In all, 93,340 people — mainly Koreans but also Japanese spouses — enthusiastically moved to North Korea, blissfully unaware it was a land of no return.

Initially reluctant, the Japanese government also backed the scheme, with media touting it as a humanitarian campaign for Koreans struggling to build a life in Japan.

But Kojima, who was a communist at the time and helped oversee the repatriation, never went to North Korea himself and now looks back on the scheme with bitterness.

“I was actively involved in the project, believing it was something positive. But as a result, I led people into hell,” he said.

 
(Kamsahamnida)



Things heat up as India and Pakistan do battle over the disputed Kashmir region:

India and Pakistan both said they shot down each other's fighter jets on Wednesday, with Pakistan capturing an Indian pilot a day after Indian warplanes struck inside Pakistan for the first time since a 1971 war, prompting world powers to urge restraint.

Both countries have ordered air strikes over the last two days, the first time in history that two nuclear-armed powers have done so, while ground forces have exchanged fire in more than a dozen locations.

Tensions have been running high since at least 40 Indian paramilitary police died in a Feb. 14 suicide car bombing by Pakistan-based militants in Indian-controlled Kashmir, but the risk of conflict rose dramatically on Tuesday when India launched an air strike on what it said was a militant training base.

A senior Indian government source said that 300 militants were killed in Tuesday's strike. Pakistan says no one was killed.


A polar cub boom?:

As I reported in the 2018 State of the Polar Bear Report, the latest survey and research results suggest that polar bears probably number about 29,500 across the Arctic, with a wide margin of potential error. That’s up since 2005, when the count was about 24,500, despite low summer sea ice since 2007. Polar bears have proven to be more flexible in their habits and more capable in open water than scientists assumed. Long-term trends in sea ice cannot be used to explain individual events, like the mauling deaths this summer in Nunavut or the invasion of fat bears on Novaya Zemlya.
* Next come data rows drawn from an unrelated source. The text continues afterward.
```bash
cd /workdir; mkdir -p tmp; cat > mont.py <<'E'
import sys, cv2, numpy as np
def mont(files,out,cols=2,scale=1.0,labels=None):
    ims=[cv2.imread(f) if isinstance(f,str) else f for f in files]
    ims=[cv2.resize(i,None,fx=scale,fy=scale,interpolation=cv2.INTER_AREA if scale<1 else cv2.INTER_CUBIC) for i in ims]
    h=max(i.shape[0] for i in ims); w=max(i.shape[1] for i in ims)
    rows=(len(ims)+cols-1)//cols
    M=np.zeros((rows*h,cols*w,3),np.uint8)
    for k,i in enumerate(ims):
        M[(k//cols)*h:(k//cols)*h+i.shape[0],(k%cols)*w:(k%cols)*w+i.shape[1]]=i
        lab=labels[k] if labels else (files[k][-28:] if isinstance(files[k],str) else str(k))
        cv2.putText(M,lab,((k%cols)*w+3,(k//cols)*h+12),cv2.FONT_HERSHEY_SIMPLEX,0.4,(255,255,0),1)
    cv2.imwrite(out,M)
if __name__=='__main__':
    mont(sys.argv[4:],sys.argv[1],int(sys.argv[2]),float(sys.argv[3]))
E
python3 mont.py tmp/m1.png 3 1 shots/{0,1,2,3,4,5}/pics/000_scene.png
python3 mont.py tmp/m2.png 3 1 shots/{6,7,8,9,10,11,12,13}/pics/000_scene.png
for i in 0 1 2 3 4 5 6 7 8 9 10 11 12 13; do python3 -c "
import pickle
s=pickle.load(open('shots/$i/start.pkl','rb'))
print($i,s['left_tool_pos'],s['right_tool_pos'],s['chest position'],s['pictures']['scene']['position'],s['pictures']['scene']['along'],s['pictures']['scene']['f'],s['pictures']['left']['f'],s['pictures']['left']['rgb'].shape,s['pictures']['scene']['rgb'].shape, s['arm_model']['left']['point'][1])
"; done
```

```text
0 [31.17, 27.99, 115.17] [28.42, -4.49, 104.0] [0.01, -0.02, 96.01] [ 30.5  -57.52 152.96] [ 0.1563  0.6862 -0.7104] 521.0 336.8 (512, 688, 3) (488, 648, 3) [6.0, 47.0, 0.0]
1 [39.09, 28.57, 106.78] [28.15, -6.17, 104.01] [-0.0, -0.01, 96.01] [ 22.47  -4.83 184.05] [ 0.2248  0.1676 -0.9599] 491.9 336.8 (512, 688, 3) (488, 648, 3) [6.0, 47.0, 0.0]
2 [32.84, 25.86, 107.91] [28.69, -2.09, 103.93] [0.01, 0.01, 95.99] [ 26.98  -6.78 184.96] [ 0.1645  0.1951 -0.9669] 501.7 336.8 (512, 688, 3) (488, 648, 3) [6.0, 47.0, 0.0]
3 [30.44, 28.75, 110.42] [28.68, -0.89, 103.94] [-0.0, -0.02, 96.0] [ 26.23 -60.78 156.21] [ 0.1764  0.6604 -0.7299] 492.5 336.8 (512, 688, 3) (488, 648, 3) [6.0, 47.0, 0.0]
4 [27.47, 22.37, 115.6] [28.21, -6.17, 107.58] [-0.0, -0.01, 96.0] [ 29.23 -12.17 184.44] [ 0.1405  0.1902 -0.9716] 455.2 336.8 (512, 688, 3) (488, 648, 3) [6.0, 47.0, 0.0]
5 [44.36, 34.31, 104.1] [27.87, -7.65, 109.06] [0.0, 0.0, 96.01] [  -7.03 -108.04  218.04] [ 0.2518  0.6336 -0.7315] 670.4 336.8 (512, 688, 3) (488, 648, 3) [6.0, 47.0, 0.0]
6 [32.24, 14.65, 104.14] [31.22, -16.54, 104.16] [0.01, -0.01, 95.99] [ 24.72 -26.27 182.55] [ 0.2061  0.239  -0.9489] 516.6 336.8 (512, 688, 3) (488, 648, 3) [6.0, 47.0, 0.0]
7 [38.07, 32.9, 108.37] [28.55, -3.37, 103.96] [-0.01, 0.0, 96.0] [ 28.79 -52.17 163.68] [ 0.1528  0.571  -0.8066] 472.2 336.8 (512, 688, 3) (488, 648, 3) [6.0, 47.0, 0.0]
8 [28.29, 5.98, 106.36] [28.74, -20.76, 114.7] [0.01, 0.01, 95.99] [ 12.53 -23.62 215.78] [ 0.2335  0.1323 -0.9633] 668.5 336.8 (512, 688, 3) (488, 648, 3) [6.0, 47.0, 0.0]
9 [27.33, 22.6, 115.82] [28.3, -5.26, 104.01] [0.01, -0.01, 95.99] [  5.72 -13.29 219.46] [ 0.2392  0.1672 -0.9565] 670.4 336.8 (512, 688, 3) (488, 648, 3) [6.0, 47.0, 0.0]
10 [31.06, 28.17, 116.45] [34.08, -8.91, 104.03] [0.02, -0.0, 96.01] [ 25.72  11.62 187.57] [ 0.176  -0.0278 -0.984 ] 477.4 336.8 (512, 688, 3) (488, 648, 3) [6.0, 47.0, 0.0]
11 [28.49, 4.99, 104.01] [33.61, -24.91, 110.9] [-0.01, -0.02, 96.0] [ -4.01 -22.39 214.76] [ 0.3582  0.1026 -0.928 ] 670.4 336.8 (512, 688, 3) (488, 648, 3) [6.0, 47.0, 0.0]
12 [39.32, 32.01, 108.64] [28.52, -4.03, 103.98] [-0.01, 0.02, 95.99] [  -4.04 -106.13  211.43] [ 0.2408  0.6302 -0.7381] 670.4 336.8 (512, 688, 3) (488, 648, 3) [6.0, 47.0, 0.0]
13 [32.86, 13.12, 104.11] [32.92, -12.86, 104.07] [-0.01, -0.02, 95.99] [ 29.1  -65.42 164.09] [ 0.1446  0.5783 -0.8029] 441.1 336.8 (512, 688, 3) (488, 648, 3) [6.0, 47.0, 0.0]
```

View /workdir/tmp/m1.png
Furthermore, scientists who support the use of polar-bear tragedy porn by media and conservation activists to promote climate-change hysteria don’t do themselves any favours. Two years ago, biologist Steven Amstrup from Polar Bears International condoned the use of a now infamous starving polar bear video to spread climate alarmism: National Geographic later had to apologize for the misrepresentation. But University of Alberta biologist Andrew Derocher’s recent online comment about the Belushaya Guba bears (“it may not be climate change but it’s consistent with the predicted impacts of climate change”) suggests that some scientists still think it’s OK to mislead the public about polar bears when promoting climate change alarm.



For God's sake, don't tell the Democrats about this kid:

Keio University in Tokyo said Tuesday that a baby with a birth weight of 268 grams had been released from care at its hospital after growing to a weight of 3,238 grams, becoming the smallest boy in the world to be sent home healthy.
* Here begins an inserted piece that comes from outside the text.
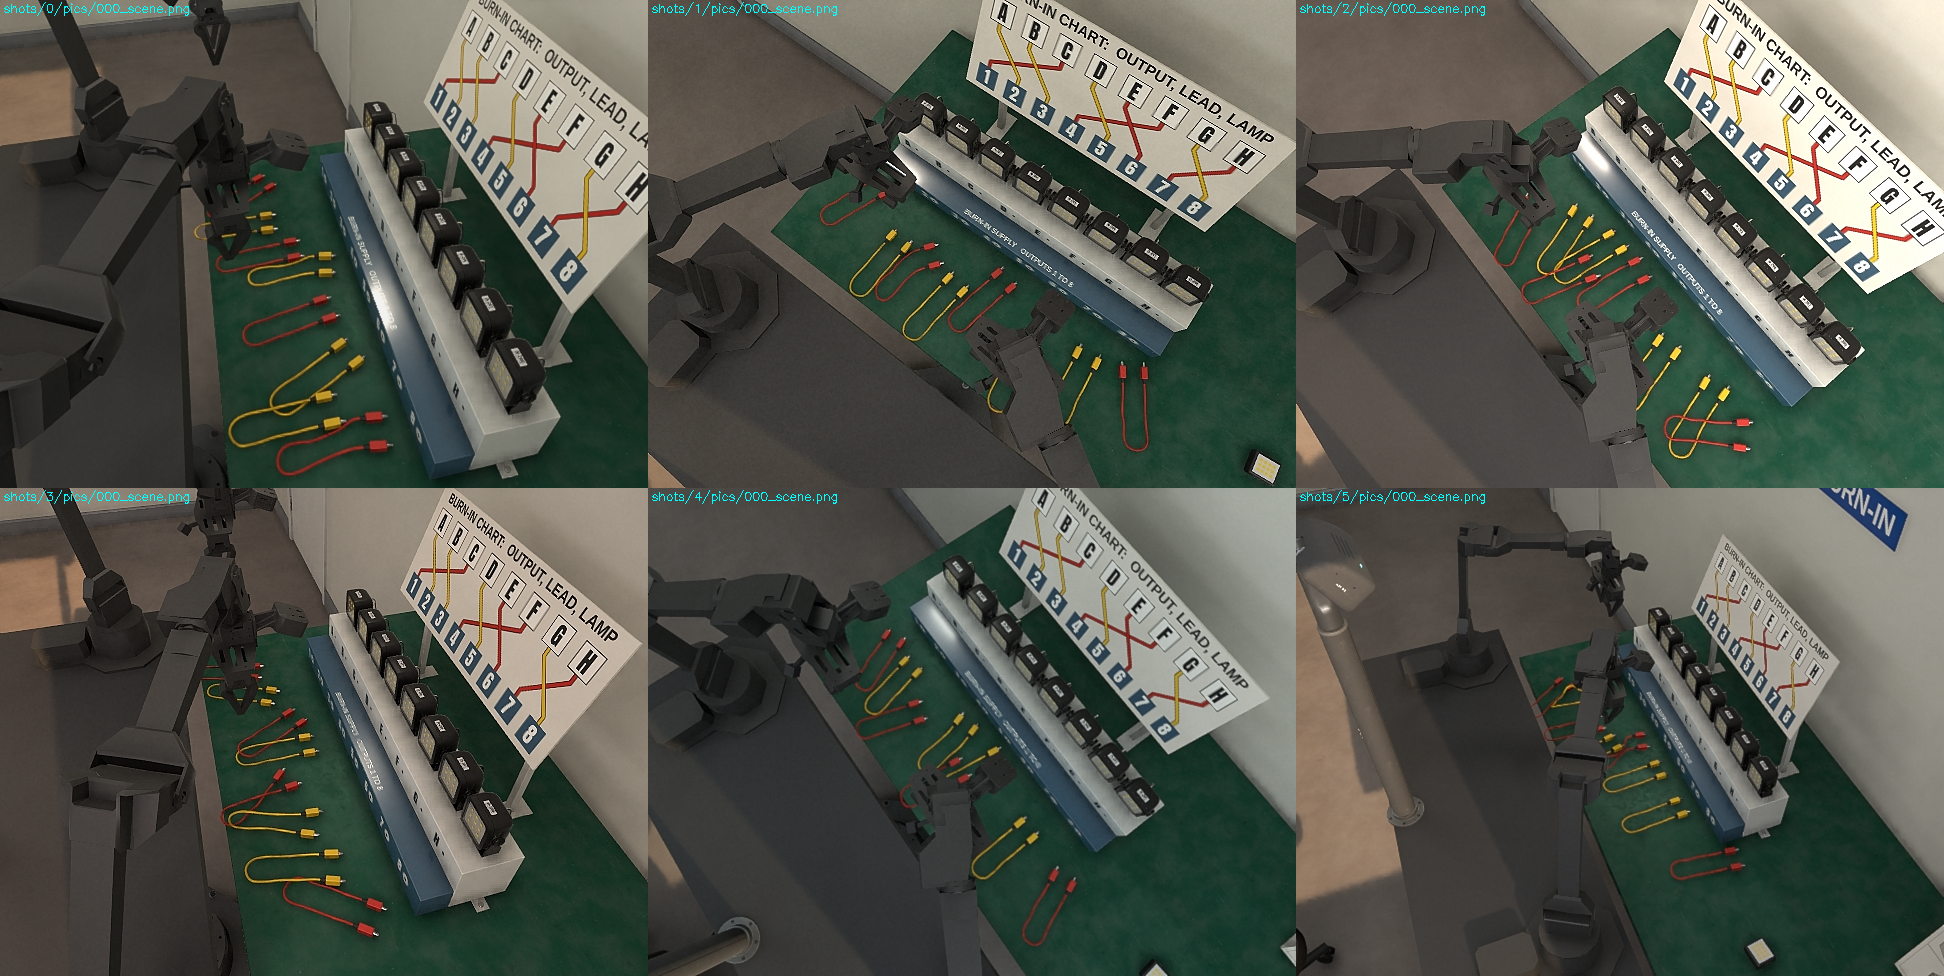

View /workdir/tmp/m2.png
The previous record holder was born weighing 274 grams in Germany in 2009, the university said, citing the University of Iowa’s registry for the world’s tiniest babies. The smallest girl was born weighing 252 grams, also in Germany, in 2015.
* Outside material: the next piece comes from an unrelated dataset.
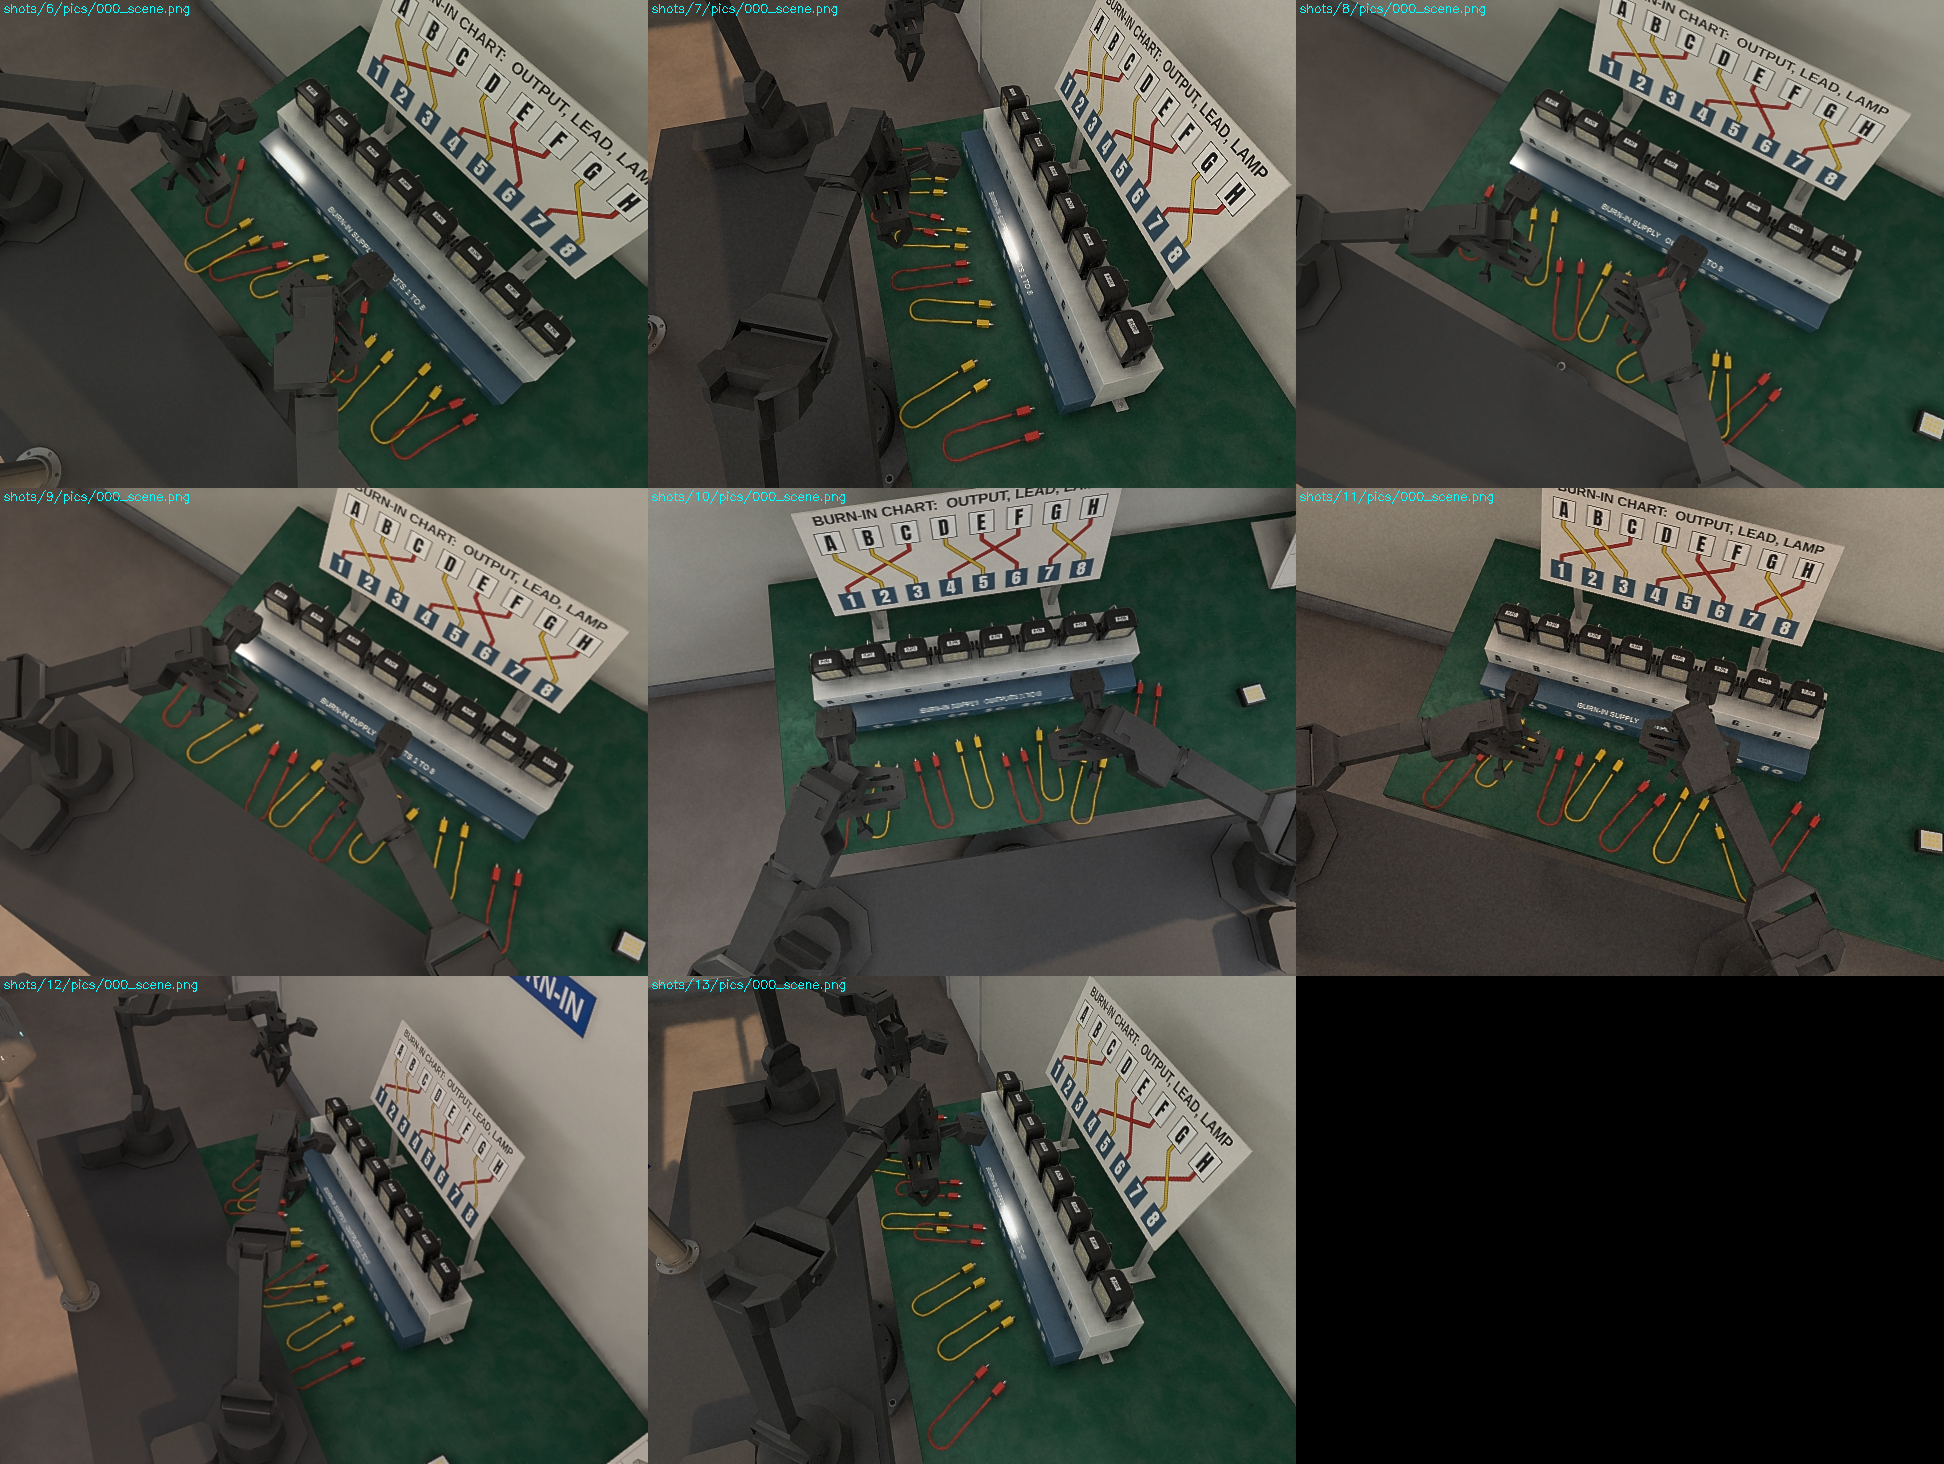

There had been 23 babies worldwide who survived after having been born prematurely and weighing under 300 grams, out of whom only four were boys, according to the Tiniest Babies Registry website.

The boy from Tokyo was born through an emergency cesarean section in August as his weight did not increase at 24 weeks gestation and doctors determined his life was in danger, the university said.

The baby was so small at birth that he could fit in a pair of hands. But after doctors treated him at a neonatal intensive care unit at the hospital, by managing his breathing and nutrition, he grew steadily and was able to be breastfed. He left the hospital last Wednesday, two months after the initial due date.